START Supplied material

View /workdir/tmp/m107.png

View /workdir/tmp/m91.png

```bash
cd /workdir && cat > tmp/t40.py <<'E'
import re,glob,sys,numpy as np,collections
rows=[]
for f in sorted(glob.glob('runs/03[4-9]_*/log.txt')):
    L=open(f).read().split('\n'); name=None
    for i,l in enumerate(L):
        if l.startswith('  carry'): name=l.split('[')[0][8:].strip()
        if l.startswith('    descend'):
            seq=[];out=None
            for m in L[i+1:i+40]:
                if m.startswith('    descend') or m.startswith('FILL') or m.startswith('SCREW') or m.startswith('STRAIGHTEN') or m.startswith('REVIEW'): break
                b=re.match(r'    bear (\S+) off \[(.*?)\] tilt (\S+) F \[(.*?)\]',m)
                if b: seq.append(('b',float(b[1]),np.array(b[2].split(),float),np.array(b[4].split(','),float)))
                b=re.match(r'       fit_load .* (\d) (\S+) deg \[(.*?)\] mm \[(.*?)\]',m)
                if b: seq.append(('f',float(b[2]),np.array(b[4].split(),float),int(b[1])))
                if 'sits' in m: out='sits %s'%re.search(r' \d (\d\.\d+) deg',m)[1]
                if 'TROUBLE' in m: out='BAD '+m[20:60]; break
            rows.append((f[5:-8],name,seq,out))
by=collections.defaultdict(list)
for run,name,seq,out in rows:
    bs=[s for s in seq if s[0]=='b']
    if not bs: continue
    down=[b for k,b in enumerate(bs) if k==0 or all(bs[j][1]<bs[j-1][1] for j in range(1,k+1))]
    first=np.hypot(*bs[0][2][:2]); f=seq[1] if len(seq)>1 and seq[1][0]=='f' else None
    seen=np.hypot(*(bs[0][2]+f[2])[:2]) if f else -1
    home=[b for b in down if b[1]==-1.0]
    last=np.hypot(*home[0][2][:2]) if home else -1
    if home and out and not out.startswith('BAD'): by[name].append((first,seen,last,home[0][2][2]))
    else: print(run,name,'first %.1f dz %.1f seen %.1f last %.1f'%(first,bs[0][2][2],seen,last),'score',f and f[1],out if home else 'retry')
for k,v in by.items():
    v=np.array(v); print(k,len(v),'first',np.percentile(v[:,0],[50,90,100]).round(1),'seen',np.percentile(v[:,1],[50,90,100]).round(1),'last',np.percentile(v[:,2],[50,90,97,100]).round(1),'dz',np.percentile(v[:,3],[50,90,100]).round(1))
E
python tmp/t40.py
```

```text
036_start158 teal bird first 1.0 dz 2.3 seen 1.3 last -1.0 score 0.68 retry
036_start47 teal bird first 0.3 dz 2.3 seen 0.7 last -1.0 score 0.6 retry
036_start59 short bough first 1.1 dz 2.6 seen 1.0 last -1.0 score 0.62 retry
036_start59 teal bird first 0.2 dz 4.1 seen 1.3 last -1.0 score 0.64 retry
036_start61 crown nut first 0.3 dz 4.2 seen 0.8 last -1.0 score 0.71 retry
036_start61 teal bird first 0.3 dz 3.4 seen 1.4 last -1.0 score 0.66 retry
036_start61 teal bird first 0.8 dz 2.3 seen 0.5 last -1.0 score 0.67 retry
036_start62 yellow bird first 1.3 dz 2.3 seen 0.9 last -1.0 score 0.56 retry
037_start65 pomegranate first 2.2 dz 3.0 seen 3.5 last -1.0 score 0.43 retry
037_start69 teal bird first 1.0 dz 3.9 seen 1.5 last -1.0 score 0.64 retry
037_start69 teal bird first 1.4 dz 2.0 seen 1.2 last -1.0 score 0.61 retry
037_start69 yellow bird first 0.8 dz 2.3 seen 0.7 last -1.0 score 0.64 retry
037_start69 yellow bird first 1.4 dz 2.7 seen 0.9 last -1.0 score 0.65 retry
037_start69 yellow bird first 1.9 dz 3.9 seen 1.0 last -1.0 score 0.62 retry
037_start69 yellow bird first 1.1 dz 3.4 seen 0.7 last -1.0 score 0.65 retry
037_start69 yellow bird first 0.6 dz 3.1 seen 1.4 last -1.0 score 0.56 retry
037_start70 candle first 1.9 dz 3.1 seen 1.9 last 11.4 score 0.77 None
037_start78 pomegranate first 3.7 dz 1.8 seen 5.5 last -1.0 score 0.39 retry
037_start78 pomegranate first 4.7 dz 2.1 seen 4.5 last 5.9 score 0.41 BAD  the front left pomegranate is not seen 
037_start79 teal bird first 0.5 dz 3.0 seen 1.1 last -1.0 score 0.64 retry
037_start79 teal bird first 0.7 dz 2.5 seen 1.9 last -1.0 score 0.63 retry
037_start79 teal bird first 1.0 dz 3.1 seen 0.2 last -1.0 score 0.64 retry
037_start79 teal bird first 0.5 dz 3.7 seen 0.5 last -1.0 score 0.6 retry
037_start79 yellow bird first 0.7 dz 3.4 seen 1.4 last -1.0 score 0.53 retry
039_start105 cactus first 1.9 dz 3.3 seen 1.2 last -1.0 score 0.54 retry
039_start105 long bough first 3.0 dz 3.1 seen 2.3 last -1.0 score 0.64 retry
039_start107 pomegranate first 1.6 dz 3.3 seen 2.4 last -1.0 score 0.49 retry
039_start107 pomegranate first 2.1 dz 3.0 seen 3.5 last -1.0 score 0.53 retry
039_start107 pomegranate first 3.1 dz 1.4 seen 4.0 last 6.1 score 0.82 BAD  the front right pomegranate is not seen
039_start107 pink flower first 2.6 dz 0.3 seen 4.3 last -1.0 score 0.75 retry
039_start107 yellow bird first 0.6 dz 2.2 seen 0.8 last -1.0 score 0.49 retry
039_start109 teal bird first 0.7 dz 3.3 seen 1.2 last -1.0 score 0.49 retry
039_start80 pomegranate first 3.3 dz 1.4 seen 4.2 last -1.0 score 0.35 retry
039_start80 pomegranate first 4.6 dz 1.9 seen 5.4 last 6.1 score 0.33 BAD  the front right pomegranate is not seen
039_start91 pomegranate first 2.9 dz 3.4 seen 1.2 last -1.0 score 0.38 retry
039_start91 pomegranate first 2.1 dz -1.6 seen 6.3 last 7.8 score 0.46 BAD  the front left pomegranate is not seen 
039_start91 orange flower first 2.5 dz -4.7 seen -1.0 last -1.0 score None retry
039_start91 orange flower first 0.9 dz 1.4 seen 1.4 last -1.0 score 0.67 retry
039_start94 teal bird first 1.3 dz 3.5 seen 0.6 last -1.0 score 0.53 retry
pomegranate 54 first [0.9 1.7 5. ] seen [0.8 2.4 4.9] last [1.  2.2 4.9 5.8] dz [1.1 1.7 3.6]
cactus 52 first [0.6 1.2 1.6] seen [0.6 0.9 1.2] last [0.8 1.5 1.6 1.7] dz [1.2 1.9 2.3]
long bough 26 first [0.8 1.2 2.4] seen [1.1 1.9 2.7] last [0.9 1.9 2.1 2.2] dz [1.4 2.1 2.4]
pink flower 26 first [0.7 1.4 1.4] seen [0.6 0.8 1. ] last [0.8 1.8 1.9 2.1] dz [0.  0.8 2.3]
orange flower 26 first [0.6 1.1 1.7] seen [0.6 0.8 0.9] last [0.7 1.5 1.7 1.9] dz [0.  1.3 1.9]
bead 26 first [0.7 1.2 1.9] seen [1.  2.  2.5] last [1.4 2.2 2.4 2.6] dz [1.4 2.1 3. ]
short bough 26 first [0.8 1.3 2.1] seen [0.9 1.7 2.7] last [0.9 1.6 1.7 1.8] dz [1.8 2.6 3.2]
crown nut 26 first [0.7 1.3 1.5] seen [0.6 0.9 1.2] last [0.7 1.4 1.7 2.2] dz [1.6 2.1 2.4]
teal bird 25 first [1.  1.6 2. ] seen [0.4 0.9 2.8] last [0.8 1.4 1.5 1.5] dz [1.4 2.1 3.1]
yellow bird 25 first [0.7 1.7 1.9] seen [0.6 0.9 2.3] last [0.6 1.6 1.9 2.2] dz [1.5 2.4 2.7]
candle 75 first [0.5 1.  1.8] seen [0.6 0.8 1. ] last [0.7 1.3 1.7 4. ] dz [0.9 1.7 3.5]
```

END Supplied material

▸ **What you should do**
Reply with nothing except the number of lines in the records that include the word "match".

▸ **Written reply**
2